Earlier, key resource-rich countries introduced a series of resource protection policies. Coupled with the US's significant tariff hikes on imports last year and recent changes in Venezuela and Greenland this year, the market has become increasingly aware of intensifying competition among major economies for control over strategic resources. Although the results of the US Section 232 investigation previously led to a temporary suspension of tariffs on critical minerals, the US recently unveiled a $12 billion strategic metals acquisition and storage plan. This initiative is intended to procure and stockpile mineral resources for automakers, technology companies, manufacturers, and others, with the reserve scope expected to include rare earths, copper, lithium, and other critical minerals, as well as strategic elements with high price volatility. At the same time, the China Nonferrous Metals Industry Association (CNIA) recently stated at a press conference that it will cooperate with relevant authorities to strictly control new copper smelting projects and expand the scale of national copper strategic reserves. It will also explore the establishment of a commercial reserve mechanism, selecting state-owned key enterprises through fiscal interest subsidies to pilot commercial reserves, and consider including copper concentrates—which have large trade volumes and are easily liquidated—into the reserve scope. These developments reflect the strategic importance that major global economies attach to critical mineral resources, including copper. Reserve-building activities will directly increase physical demand for copper, and as competition for resources among major powers deepens, copper's value as an asset will continue to be highlighted.
Overall, recent speculation about the future policy direction of the US Fed has triggered significant turbulence in financial markets, with copper prices also experiencing volatility.

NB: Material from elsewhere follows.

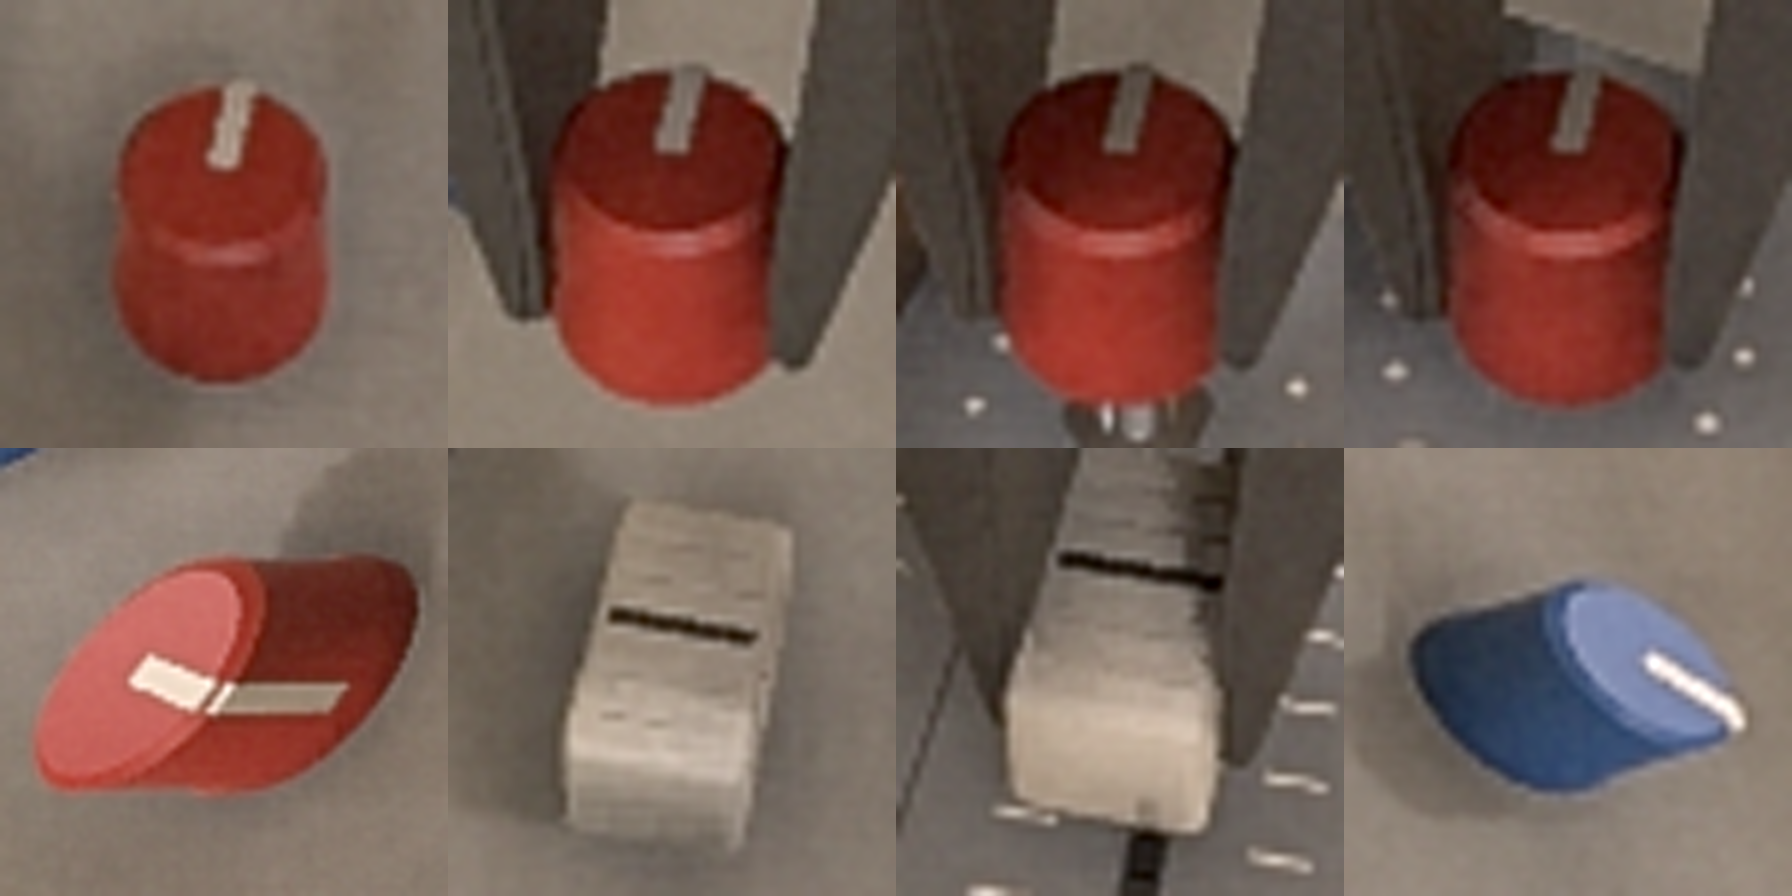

However, due to the accelerated rise in precious metals earlier, which drove other metals to repeatedly reach new periodic or even historical highs, copper prices have been restrained by the rebound in global visible inventory, leading to cautious price movements. Futures prices hovered near the 100,000 yuan mark for over half a month, with downstream acceptance of this price level gradually improving. It was not until the end of last month that copper prices managed to break through. As a result, during this period, copper futures were relatively less influenced by sentiment compared to other varieties. In the absence of additional negative factors, there is limited room for a downward correction. After the release of pessimistic sentiment, copper prices quickly returned to the previous high fluctuation range, supported by strategic reserve competition among major economies. Currently, with the Chinese New Year approaching domestically, the accumulation of inventory is expected to continue. Against the backdrop of weak fundamentals, without additional support, futures prices may continue to fluctuate at highs. In the future, investors will keep their focus on the control of critical mineral resources by major global economies and changes in the policy stance of the new US Fed chair.